Thought to be agonists of the Peroxisome Proliferator Activated Receptor-gamma (PPAR-gamma), a promotor-region of many genes, the myriad of effects of the TZD's is still incompletely understood. Their principal action of increasing peripheral insulin sensitivity is probably related to their effects on adipocyte (stem cell) differentiation; but the same effect probably underpins the increase in fractures associated with their use. While all TZD's are efficacious at lowering glucose and glycaemia, the first TZD clinically used (troglitazone) was withdrawn because of severe hepatotoxicity, and the second (rosiglitazone) was withdrawn from the European market after serious concerns arose about its cardiovascular safety. The evidence for long-term beneficial effects for the only TZD still marketed, pioglitazone, is scarce, and recent concerns about an association with bladder cancer, added to the known side-effects of fluid retention, heart-failure and increased fracture-risk have greatly diminished the attractivity of this drug-class in the last few years.
Incretin-based therapy: GLP-1 analogues and DPP-4 inhibitors
The incretins are intestinal hormones, notably Glucagon-Like Peptide-1 (GLP-1) and Glucose-dependent Insulinotropic Polypeptide (GIP) that affect glucose-metabolism in several ways, principally through a glucose-dependent increase in insulin secretion (hence the name 'incretin'). The discovery of the incretin pathways has led to the development of two classes of drugs. The GLP-1 analogues aim to mimick/surpass the effects of the naturally occurring GLP-1. The Di-Peptidyl-Peptidase-4 (DPP-4) inhibitors inhibit the degradation of endogenous GLP-1, thus increasing the incretin effect. Both classes of drugs are registered for clinical use. The GLP-1 analogues are quite efficacious at lowering glycaemia with the added benefit of some weight loss, whereas the DPP-4 inhibitors are more or less weight-neutral and have a more modest effect on glycaemia. The principal side effects of the GLP-1 analogues are nausea and vomiting, and side-effects for the DPP-4 inhibitors seem limited. However, long-term data regarding safety and hard outcomes (such as mortality or complications) are still lacking.

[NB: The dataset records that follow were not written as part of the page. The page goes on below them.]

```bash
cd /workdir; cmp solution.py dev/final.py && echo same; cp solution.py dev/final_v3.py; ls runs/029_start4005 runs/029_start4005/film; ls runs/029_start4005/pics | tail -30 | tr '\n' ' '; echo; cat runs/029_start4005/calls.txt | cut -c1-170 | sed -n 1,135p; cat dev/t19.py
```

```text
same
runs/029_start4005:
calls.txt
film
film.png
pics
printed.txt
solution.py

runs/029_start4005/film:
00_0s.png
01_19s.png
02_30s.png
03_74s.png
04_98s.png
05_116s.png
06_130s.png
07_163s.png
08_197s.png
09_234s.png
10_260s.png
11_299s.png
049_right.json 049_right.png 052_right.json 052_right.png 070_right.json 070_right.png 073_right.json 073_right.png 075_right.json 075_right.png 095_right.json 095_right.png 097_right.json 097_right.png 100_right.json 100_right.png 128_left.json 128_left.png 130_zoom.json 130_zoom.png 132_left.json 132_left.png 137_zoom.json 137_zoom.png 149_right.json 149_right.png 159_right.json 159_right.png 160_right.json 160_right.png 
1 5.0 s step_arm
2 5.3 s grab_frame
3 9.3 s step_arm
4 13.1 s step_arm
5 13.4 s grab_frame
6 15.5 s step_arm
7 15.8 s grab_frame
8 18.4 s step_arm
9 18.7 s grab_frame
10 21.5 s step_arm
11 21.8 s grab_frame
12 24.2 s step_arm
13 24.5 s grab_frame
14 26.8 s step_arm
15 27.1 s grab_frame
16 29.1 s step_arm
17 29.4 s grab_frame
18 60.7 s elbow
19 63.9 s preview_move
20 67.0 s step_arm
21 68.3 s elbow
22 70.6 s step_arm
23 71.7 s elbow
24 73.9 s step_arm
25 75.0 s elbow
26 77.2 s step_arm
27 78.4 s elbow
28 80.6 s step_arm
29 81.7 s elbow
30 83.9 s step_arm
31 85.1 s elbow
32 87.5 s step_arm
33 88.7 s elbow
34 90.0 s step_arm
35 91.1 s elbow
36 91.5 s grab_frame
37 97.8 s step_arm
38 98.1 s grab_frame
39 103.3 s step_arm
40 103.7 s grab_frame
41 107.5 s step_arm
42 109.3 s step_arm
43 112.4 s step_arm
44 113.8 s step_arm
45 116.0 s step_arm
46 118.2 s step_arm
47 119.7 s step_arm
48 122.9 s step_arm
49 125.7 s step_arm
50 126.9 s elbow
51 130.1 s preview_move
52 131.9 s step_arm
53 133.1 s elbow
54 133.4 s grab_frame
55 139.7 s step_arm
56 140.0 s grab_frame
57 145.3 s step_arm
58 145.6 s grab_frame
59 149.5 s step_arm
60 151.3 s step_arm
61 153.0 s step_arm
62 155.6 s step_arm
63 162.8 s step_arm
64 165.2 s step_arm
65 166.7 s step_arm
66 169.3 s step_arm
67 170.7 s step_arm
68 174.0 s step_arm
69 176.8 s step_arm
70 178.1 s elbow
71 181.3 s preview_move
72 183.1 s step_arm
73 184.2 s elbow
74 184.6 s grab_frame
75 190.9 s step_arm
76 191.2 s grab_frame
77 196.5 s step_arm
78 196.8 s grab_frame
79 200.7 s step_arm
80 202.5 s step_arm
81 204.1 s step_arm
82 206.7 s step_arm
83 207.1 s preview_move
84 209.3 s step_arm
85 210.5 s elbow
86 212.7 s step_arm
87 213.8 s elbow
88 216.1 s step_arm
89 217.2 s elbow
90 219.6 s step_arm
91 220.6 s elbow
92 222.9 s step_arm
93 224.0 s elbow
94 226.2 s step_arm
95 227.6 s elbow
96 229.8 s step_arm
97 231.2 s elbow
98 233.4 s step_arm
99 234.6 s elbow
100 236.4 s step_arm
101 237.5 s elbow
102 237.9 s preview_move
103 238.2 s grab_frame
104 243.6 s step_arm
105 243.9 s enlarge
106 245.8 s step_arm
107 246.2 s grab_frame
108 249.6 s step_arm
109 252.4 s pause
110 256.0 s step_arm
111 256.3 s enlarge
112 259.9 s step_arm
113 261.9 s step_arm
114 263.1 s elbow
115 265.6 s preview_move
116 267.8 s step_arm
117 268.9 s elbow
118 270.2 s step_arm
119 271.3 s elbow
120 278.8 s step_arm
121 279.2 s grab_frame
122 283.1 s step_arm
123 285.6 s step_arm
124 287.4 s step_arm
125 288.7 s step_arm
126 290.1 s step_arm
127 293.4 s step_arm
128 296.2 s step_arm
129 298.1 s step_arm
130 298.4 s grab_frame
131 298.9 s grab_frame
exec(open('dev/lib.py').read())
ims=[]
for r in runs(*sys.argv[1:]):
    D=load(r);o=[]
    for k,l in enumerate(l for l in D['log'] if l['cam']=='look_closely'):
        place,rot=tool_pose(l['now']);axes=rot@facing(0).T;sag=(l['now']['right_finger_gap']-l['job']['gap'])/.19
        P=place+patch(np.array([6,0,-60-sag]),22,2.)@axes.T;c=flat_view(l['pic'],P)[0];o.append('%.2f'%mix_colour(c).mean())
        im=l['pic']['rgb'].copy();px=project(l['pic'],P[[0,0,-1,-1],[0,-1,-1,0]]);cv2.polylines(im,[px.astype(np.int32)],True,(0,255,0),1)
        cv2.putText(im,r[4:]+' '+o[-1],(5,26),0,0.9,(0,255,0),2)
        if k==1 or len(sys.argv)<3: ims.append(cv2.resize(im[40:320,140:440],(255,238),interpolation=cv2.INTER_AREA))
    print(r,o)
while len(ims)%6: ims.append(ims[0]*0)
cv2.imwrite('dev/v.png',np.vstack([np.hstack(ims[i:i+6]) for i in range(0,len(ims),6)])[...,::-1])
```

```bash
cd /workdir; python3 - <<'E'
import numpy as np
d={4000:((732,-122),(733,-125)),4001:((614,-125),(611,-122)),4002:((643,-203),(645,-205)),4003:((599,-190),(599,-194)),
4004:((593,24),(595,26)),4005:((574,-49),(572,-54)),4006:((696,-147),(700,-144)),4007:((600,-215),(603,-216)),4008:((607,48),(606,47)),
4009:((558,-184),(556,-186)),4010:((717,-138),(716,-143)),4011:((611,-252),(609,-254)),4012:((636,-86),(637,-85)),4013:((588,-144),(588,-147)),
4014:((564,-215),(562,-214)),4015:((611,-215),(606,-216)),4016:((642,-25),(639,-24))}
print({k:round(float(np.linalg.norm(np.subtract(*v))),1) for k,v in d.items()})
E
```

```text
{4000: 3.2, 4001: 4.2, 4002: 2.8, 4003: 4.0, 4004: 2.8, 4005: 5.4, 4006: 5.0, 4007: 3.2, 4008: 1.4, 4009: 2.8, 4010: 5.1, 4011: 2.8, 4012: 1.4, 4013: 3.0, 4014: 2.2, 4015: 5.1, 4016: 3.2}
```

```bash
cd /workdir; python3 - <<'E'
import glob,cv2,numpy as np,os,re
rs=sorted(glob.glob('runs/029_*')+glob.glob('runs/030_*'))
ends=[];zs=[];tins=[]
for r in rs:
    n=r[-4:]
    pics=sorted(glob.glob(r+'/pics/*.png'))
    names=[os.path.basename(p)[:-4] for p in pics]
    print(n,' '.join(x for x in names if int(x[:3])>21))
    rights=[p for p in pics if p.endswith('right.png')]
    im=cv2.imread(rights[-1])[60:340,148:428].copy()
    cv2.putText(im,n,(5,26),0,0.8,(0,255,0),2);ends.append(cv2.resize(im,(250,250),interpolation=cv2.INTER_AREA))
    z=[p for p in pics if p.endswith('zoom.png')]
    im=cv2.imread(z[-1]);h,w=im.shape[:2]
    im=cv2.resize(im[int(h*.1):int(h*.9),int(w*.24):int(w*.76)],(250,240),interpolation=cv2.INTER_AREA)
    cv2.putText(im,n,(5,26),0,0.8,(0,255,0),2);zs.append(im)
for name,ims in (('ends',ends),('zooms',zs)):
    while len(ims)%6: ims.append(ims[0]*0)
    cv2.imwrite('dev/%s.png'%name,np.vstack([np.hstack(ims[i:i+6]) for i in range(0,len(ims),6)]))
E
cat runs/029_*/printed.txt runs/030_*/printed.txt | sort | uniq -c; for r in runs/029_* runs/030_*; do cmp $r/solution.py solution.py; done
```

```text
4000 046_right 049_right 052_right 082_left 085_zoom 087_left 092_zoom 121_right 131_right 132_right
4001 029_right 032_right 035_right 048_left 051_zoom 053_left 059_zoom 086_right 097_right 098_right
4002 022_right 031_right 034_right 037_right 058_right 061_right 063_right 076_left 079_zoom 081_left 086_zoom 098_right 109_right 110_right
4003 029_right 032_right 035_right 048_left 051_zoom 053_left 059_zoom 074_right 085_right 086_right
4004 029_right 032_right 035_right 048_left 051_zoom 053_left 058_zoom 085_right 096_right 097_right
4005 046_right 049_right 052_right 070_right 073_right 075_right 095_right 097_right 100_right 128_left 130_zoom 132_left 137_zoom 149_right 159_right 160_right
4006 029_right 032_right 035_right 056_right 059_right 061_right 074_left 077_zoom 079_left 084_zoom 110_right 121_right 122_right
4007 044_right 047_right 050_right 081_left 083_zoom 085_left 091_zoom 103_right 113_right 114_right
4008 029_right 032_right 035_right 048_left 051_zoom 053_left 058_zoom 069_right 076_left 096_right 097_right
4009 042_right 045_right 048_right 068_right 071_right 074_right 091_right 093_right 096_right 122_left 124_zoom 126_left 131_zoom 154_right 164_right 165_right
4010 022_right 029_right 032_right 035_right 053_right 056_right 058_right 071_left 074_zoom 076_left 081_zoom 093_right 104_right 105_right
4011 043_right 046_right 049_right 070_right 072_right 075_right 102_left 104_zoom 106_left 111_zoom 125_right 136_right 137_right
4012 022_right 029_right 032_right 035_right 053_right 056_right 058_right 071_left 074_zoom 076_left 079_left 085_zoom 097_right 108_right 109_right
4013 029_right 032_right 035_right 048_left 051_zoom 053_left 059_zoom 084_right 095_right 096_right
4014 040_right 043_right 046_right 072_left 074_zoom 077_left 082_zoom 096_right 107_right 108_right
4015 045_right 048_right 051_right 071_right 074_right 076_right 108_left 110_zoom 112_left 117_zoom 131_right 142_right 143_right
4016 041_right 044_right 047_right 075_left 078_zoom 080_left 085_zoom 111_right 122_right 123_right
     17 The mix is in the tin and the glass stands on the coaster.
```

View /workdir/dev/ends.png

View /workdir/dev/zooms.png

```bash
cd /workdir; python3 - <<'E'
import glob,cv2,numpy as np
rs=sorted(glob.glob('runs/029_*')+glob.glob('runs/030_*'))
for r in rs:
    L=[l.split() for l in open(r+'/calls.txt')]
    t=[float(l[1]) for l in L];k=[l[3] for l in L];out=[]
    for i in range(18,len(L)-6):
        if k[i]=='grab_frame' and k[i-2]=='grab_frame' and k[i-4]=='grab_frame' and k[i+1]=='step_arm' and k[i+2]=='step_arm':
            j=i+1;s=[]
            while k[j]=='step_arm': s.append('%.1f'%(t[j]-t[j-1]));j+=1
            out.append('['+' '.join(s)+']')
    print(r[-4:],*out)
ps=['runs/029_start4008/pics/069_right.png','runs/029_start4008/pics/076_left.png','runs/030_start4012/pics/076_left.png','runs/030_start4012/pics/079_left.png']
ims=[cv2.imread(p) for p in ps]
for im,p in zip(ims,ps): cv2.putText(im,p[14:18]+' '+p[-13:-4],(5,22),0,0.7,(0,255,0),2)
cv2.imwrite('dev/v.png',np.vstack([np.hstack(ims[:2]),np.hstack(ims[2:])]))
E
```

By blocking the Sodium GLucose Transporter 2, which is located in the renal tubular system, the SGLT2-inhibitors block the reabsorption of glucose and increase glucosuria. This is responsible for their modest glucose-lowering effect. However, long-term data regarding their efficacy and safety are lacking. Marketing of the first in this class, dapagliflozin, was stalled by the FDA because there are some concerns regarding side-effects: an increase in urinary tract infections but more worryingly a possible increase in bladder cancer.
Figure 1. The growing global diabetes market. Adapted from Hauber A. Diabetologia 2006;49:247-52.
Drugs in development
The global diabetes market is huge, and hence an attractive target for drug development and the pharmaceutical industry (fig. 1). Thus, an increasing number of pathophysiological routes is explored to come to useful drugs. Most, however, have yet to enter the clinical stage and their future is uncertain.